We hedge our emotional capital and diversify our attention with each swipe. This is the land of increased isolation, fear of rejection, and an Andrew-Tate-Joe-Rogan-infused disdain for women – all of which has rendered modern man officially embarrassing.
And don’t take it from me, take it from Vogue, who detail the embarrassment of a boyfriend: there is “an overwhelming sense from single and partnered women alike that, regardless of the relationship, being with a man was an almost guilty thing to do.”
It’s less like deprivation and more like detox: a refusal to keep auditioning for men who don’t know their lines. Different from the abstinence of monks and mystics, far removed from heartbreak diets or tips from Why Men Love Bitches. The cosmopolitan woman’s pragmatic realization that intimacy with The Modern Man in 2025 feels like a bad investment.
In a world full of misfires and ghostings, it makes sense that we are reassessing the cost of participation. Time is money after all. The Uber, the drinks (yes, he actually took you up on the offer to split it), and the time spent transforming into the most flattering, poreless version of yourself isn’t nothing.
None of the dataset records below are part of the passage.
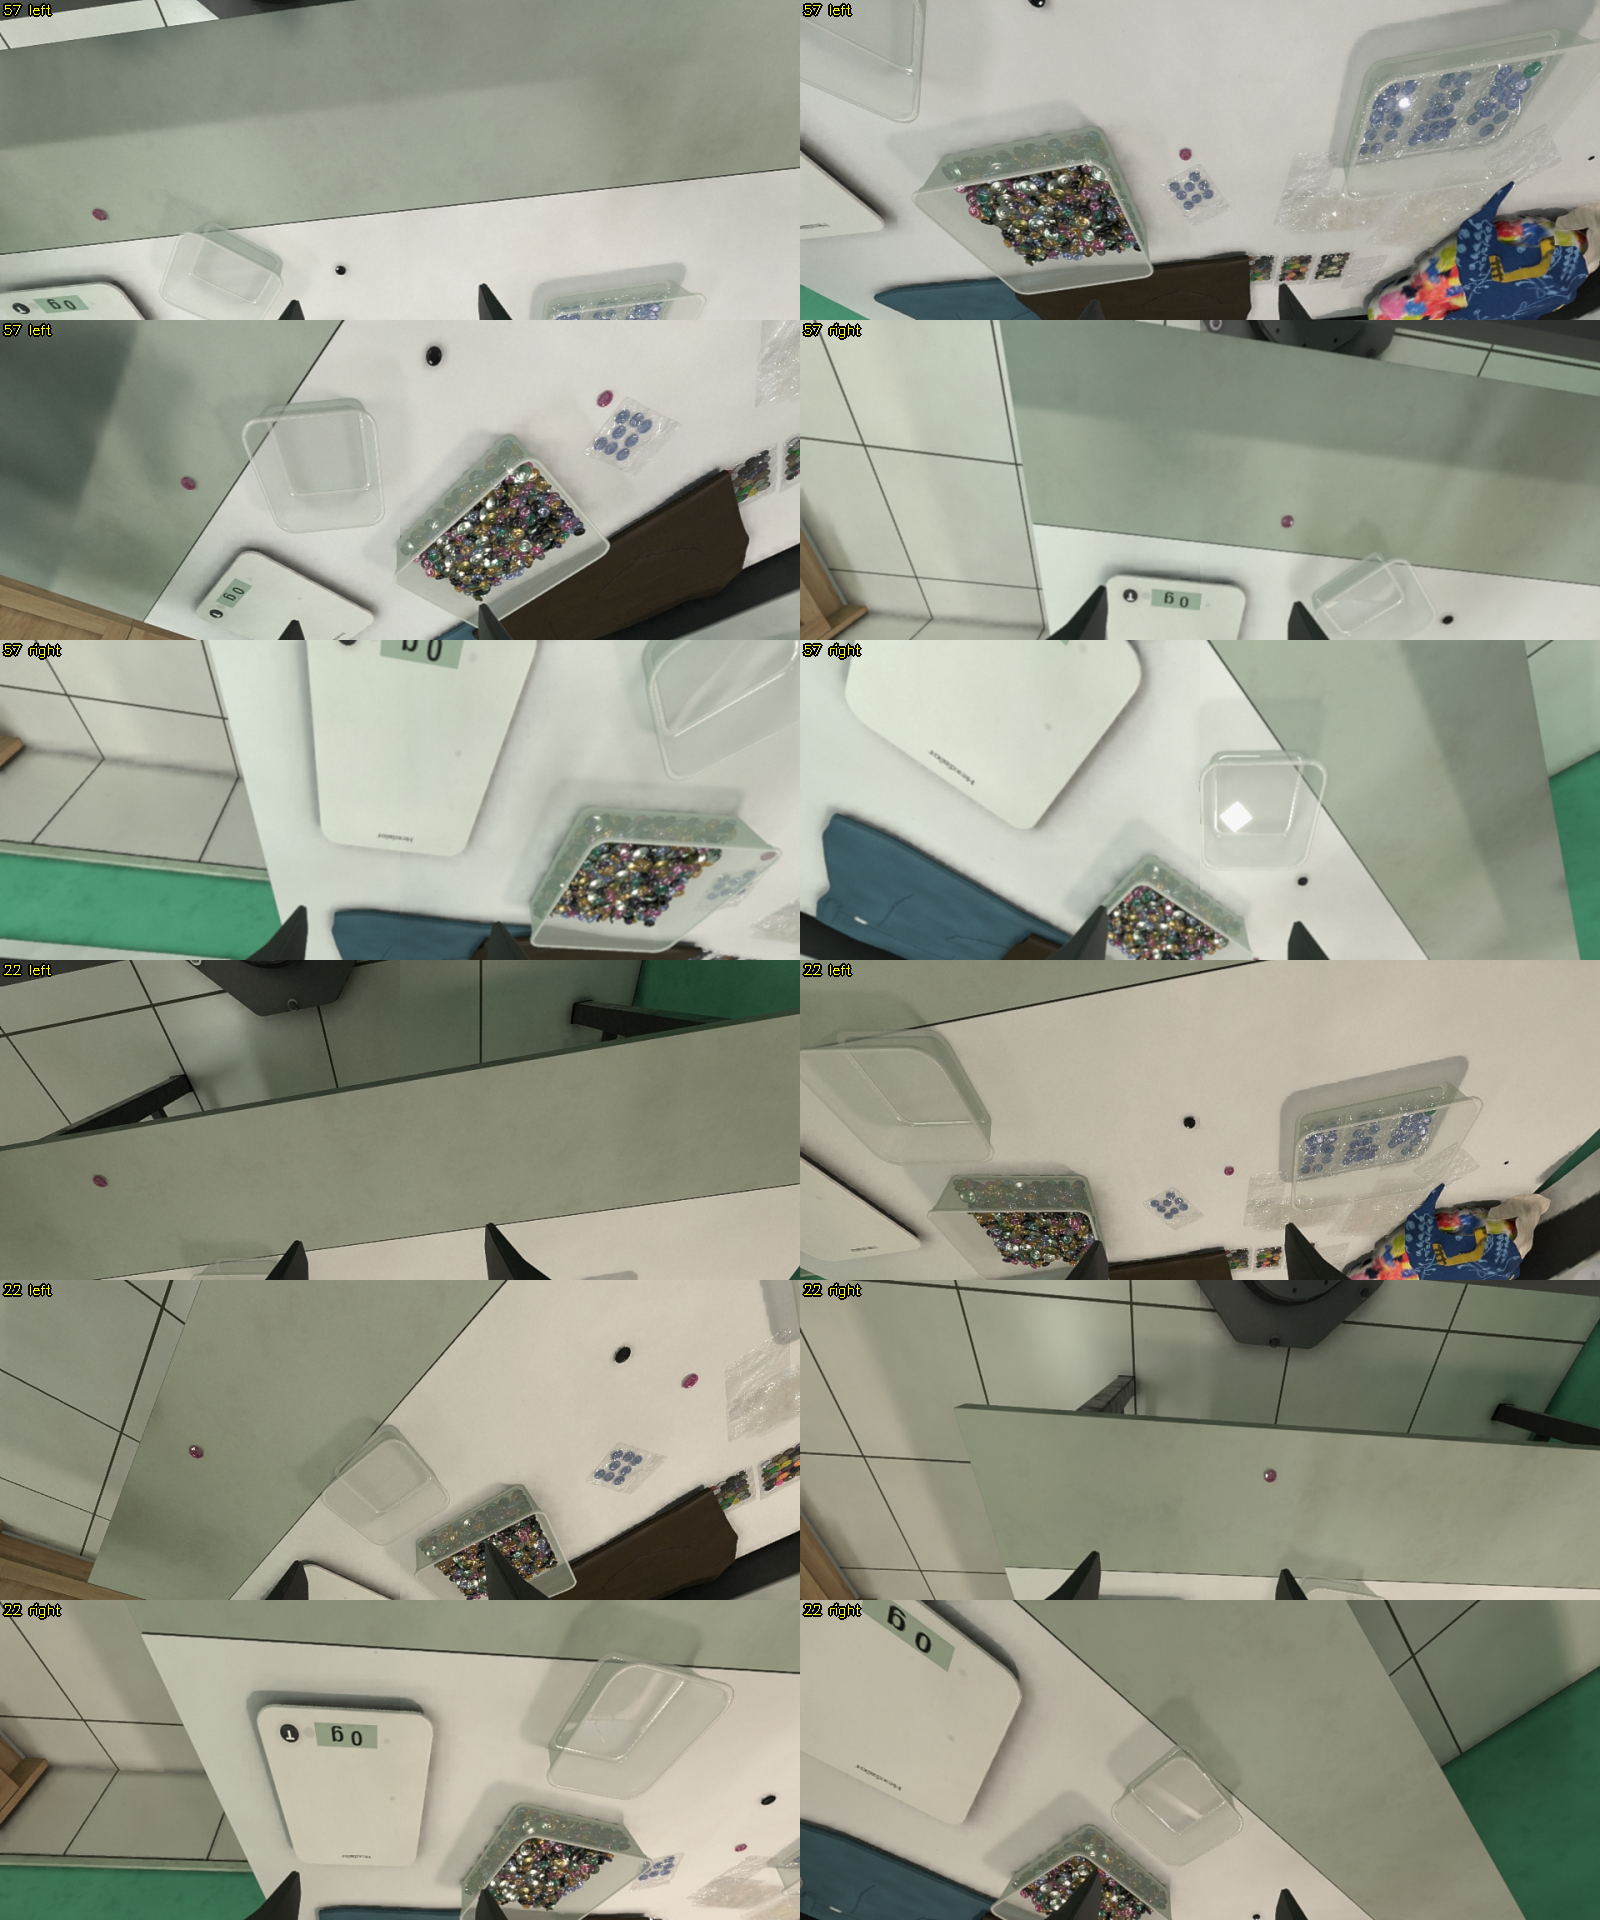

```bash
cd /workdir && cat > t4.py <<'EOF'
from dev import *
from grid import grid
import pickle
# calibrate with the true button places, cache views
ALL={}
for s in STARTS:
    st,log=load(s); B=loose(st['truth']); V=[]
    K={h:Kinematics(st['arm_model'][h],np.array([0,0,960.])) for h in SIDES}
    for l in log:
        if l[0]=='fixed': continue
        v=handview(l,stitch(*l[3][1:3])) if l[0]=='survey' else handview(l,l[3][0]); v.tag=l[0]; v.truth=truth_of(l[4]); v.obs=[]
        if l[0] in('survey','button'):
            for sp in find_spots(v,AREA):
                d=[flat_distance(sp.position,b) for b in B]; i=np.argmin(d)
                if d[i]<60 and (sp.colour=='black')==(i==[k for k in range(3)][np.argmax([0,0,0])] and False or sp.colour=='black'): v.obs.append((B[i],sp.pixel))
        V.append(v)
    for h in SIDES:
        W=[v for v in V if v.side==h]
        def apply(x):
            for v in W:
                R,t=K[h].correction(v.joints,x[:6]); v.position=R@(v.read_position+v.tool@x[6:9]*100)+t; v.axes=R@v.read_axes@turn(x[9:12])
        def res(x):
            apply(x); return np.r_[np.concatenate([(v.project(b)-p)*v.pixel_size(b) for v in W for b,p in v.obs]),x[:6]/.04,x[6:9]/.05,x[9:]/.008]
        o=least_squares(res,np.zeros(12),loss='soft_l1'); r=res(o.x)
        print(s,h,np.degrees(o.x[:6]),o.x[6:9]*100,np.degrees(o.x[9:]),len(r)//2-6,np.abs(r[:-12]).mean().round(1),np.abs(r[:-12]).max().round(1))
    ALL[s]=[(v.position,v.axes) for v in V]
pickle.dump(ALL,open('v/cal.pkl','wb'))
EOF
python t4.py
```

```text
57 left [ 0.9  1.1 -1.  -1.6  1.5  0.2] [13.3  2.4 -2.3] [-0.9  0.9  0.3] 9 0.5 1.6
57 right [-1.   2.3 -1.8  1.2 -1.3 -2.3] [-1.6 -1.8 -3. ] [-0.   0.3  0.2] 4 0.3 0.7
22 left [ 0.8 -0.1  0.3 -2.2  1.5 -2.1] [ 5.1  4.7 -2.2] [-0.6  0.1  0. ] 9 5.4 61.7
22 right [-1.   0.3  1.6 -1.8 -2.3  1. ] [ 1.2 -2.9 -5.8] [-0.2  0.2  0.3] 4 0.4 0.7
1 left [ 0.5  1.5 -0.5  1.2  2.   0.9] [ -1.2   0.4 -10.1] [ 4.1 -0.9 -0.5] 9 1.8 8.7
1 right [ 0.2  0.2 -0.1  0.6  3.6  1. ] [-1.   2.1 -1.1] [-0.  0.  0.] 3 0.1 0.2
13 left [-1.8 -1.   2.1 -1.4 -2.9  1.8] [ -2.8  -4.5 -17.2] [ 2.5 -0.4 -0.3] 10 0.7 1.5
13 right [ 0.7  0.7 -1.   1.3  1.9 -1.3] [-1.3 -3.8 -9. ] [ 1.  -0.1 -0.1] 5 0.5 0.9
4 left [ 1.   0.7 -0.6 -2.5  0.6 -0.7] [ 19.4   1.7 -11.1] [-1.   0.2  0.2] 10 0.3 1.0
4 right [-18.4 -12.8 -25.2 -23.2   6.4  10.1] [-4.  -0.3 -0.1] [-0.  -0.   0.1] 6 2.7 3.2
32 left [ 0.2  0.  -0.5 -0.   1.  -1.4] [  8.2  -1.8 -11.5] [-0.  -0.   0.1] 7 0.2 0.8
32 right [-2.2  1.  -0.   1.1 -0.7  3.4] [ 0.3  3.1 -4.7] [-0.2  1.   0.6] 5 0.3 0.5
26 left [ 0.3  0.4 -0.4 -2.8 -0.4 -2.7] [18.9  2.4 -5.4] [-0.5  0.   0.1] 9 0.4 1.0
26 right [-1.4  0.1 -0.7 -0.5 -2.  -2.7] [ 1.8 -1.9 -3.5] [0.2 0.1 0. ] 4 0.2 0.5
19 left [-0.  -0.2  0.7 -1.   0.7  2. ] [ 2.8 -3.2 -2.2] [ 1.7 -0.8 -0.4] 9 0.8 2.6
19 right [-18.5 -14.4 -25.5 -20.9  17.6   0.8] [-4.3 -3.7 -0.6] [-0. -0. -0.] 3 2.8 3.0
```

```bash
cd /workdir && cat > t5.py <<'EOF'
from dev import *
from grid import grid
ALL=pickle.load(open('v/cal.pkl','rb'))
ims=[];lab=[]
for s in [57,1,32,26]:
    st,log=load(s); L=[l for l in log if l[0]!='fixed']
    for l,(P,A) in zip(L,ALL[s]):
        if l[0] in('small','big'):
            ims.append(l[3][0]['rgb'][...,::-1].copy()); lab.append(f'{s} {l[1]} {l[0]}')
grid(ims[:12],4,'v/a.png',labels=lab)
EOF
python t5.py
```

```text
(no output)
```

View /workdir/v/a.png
There’s also the additional risk fee for the added vulnerability required: safety is not a guarantee at tapas with a stranger. In the event you make it out unscathed, you might be met with a compliment on how “interesting” and “not like anyone I’ve ever met” you are. At which point, it will occur to you that he never asked a single question about you. The net gain is categorically negative.
Maybe it’s the overexposure of the internet. Maybe it was Covid or #MeToo or an epidemic of undatable men. Whatever it is, it’s calling for an overhaul. The Trouble With Wanting Men by Jean Garnett sums it up quite gracefully: “It isn’t that my friend needs to find “some other way to live”; it’s that we all do.”
And the fact of the matter is, women are finding some other way to live. There is more to life than being negged on Hinge, and in this political climate, you best believe that 4B, celibacy and boysobriety are being discussed over brunch. In a post Roe-world, women feel disinclined to lay down next to someone who clearly has no interest in standing up for them.
And if this really is a recession, then let it bottom out. Let the market correct itself. Maybe love needs to go bankrupt before it can be reborn with better terms. Until then, we’ll invest in what pays dividends.